Granular SSH Management
Something I’ve always thought was important, but never found many great resources on was managing IdentityFiles with ssh. The Manpage explains most of it, but in usual Linux Documentation fashion it’s about as fun to read as a phone-book, thus this crappy blogpost. It’s not difficult, just annoyingly lackluster in terms of management documentation online. For the Longest time I had no idea that there was even a ~/.ssh/config
file, let alone that you could specify separate Identities. In fact for an embarrassingly long time my config looked like this:
IdentityFile ~/.ssh/keys/id_rsa_GitHub
IdentityFile ~/.ssh/keys/id_rsa_GitLab
IdentityFile ~/.ssh/keys/id_roving
[...]
Which, if you don’t know, will attempt to connect with id_rsa_Github, then Gitlab, then roving… on and on until one worked or it ran out. This actually worked too, until I started using services that limited login attempts. Who knew.

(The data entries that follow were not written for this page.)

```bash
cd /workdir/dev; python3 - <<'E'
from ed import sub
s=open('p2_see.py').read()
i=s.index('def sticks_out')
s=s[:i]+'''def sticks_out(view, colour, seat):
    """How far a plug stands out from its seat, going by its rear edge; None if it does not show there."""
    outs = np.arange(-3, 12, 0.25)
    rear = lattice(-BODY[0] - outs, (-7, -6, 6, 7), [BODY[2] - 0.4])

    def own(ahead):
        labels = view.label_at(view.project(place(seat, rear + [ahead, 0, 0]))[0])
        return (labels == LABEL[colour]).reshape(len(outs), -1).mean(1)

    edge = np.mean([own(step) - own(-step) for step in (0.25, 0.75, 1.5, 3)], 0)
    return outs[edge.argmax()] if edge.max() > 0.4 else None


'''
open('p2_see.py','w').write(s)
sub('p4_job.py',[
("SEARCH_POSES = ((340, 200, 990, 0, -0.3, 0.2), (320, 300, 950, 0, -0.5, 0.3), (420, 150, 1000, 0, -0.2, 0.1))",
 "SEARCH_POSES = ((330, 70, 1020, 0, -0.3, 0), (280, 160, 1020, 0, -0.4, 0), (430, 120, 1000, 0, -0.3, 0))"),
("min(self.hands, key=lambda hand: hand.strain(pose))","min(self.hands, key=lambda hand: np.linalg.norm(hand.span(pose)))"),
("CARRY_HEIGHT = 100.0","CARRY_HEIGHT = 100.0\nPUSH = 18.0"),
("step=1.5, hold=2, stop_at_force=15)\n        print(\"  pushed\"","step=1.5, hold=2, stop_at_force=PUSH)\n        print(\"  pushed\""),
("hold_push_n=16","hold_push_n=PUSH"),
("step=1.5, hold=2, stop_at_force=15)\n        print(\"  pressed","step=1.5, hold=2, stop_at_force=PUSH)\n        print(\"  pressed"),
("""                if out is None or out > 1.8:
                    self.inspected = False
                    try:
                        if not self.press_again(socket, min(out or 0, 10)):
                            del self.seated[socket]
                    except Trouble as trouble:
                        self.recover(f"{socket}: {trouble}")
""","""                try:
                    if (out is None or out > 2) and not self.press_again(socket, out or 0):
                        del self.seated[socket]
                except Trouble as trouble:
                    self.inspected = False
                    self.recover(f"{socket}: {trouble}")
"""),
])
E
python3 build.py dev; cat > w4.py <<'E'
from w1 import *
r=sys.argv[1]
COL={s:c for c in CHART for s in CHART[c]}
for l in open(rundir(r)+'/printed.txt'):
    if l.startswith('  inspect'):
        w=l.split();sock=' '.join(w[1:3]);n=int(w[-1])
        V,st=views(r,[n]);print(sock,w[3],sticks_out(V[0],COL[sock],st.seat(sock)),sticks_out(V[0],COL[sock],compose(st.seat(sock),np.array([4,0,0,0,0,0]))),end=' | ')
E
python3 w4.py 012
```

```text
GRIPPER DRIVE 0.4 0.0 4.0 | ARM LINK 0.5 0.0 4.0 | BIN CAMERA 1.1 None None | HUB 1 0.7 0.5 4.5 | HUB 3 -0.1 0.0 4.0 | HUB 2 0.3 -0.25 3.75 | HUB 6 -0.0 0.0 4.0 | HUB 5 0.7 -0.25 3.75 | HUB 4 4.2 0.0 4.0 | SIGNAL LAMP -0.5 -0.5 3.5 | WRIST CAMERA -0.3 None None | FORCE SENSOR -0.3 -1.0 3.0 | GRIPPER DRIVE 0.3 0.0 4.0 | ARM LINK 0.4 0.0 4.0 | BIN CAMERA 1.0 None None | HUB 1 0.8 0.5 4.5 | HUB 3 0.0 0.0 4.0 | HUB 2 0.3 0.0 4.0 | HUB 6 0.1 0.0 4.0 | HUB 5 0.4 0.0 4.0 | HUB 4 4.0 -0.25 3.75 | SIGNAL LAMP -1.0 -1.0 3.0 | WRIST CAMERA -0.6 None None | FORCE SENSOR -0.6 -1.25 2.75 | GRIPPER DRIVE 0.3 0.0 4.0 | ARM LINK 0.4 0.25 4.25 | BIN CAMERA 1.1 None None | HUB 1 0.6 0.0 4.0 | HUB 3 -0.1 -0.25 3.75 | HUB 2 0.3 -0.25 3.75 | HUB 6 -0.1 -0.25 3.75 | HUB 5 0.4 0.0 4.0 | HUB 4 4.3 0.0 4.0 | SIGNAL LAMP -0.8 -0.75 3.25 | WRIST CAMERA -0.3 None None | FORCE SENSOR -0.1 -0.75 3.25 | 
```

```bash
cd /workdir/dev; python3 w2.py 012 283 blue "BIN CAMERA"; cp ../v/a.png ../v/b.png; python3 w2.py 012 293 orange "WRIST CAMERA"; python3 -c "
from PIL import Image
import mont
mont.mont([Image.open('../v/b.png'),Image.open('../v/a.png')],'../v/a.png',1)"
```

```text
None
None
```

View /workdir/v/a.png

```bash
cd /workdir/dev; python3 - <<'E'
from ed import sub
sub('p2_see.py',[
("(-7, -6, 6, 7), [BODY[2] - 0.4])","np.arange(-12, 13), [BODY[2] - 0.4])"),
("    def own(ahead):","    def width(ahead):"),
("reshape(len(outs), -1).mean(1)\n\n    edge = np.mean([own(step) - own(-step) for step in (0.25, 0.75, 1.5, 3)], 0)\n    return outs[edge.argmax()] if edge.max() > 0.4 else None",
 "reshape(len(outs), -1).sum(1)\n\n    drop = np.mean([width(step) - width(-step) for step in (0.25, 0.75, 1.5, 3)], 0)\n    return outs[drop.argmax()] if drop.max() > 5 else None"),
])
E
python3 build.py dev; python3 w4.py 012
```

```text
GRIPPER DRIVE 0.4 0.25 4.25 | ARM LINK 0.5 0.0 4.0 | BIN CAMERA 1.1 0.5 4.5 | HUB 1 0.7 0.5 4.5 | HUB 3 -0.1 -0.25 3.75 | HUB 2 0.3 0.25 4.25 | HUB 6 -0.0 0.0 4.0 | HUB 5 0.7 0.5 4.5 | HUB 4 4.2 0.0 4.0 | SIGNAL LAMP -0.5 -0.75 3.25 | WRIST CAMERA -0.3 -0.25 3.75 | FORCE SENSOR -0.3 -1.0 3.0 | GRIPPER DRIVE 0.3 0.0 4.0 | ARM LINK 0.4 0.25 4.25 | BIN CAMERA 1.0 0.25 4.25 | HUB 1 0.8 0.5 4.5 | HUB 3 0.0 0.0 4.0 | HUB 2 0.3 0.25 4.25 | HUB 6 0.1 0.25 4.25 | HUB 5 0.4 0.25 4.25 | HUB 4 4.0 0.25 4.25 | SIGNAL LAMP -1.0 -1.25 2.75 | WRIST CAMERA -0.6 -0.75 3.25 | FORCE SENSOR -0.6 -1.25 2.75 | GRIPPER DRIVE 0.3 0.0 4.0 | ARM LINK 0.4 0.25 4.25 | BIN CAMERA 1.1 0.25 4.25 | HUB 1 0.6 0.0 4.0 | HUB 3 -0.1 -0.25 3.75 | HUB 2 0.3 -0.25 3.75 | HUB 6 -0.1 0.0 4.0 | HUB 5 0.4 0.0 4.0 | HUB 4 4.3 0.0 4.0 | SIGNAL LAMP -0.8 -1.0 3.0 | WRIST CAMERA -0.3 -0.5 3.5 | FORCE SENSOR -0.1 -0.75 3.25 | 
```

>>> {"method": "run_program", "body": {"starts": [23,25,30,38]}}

The importance (to me) was pretty clear, using a dedicated ssh key for a service, or group of services, allows for better control over what has access to what, and if for “some reason” you manage to leak only one of them, other services aren’t compromised. Not that I’ve ever accidentally posted my private key when someone asks for a pubkey for allowing me server access. I’d never do something like that.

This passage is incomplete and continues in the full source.